Глаза Инголлса наполнились слезами, и Швинн протянул ему свой белоснежный платок, в углу которого золотом была вышита монограмма «П.Ш.».

Его речи переполняли отчаяние и пессимизм, но он отдал накрахмаленный платок пьянице — чтобы сделать свою работу.

— Помогите мне, — прошептал он Инголлсу. — Ради Джейни.

— Я бы с радостью… но я ничего не знаю. Она… мы с ней не разговаривали. С тех самых пор, как… она была моей малышкой, а потом вдруг больше не захотела и постоянно говорила, чтобы я от нее отвязался. Я, конечно, не идеальный отец, но ведь без меня Джейни пришлось бы… ей исполнилось тринадцать, и вдруг все вокруг надоело. Она надолго уходила из дома, а в школе всем было на нее наплевать. Джейни прогуливала уроки, и никто ни разу ко мне не пришел. Ни разу.

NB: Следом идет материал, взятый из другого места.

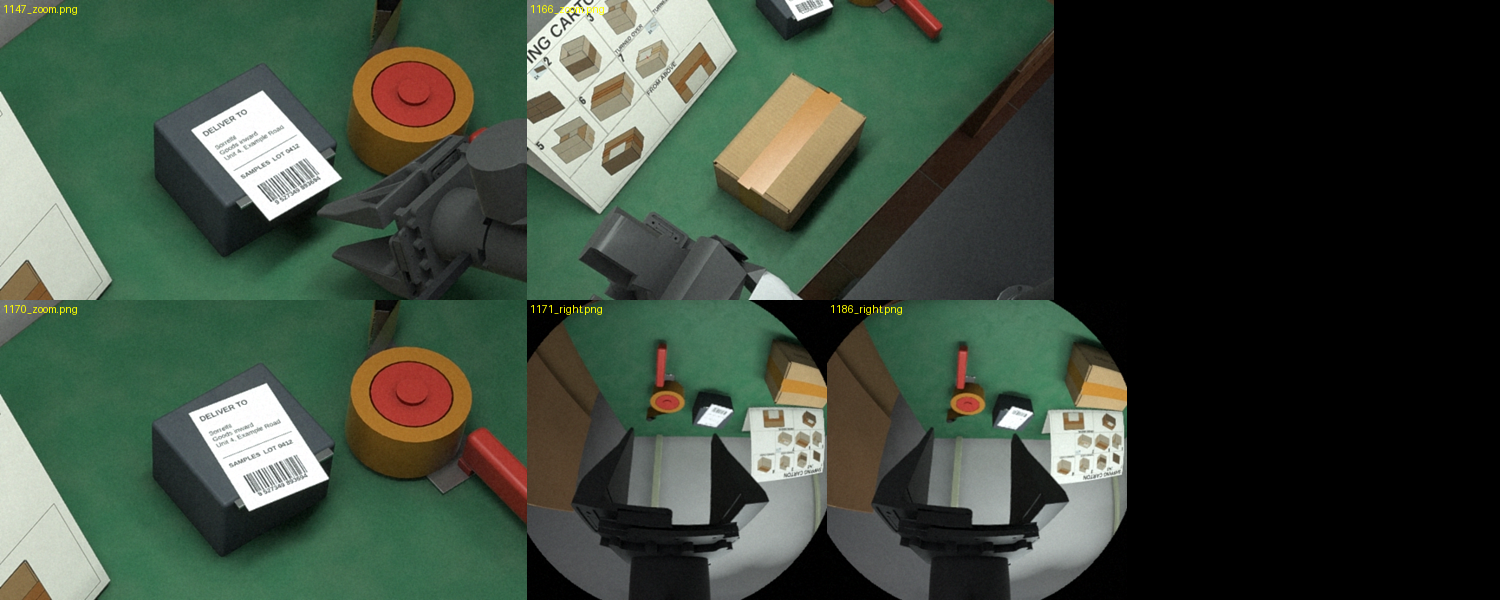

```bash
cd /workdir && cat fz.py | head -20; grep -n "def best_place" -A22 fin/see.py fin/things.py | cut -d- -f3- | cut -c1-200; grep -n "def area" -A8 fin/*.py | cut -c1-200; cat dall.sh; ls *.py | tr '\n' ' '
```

— А вы им звонили? Инголлс покачал головой:

— Зачем? Какой смысл разговаривать с людьми, которым ни до чего нет дела? Если бы я им позвонил, они бы обязательно напустили на меня полицию, а копы привязались бы… уж можете не сомневаться, нашли бы за что. Приписали бы плохое обращение с ребенком, да все что угодно. А я был занятым человеком. Работал… в студии «Парамаунт».

— Правда? — проговорил Швинн.

— Правда. В отделе рекламы. Передача информации.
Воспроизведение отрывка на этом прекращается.